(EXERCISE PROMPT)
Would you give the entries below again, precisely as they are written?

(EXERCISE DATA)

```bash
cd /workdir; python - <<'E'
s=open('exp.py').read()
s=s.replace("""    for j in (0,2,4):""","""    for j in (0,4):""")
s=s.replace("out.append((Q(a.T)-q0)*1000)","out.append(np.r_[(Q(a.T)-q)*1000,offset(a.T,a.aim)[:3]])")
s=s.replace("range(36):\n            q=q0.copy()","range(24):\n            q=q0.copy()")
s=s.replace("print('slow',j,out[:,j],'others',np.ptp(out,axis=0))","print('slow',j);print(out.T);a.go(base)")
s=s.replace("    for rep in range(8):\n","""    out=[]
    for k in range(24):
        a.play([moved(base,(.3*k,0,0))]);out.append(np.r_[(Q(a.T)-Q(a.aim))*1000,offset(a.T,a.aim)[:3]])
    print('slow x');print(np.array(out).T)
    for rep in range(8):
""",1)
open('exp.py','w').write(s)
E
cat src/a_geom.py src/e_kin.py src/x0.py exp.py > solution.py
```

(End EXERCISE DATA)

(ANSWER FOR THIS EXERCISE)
```bash
cd /workdir; python - <<'E'
s=open('exp.py').read()
s=s.replace("""    for j in (0,2,4):""","""    for j in (0,4):""")
s=s.replace("out.append((Q(a.T)-q0)*1000)","out.append(np.r_[(Q(a.T)-q)*1000,offset(a.T,a.aim)[:3]])")
s=s.replace("range(36):\n            q=q0.copy()","range(24):\n            q=q0.copy()")
s=s.replace("print('slow',j,out[:,j],'others',np.ptp(out,axis=0))","print('slow',j);print(out.T);a.go(base)")
s=s.replace("    for rep in range(8):\n","""    out=[]
    for k in range(24):
        a.play([moved(base,(.3*k,0,0))]);out.append(np.r_[(Q(a.T)-Q(a.aim))*1000,offset(a.T,a.aim)[:3]])
    print('slow x');print(np.array(out).T)
    for rep in range(8):
""",1)
open('exp.py','w').write(s)
E
cat src/a_geom.py src/e_kin.py src/x0.py exp.py > solution.py
```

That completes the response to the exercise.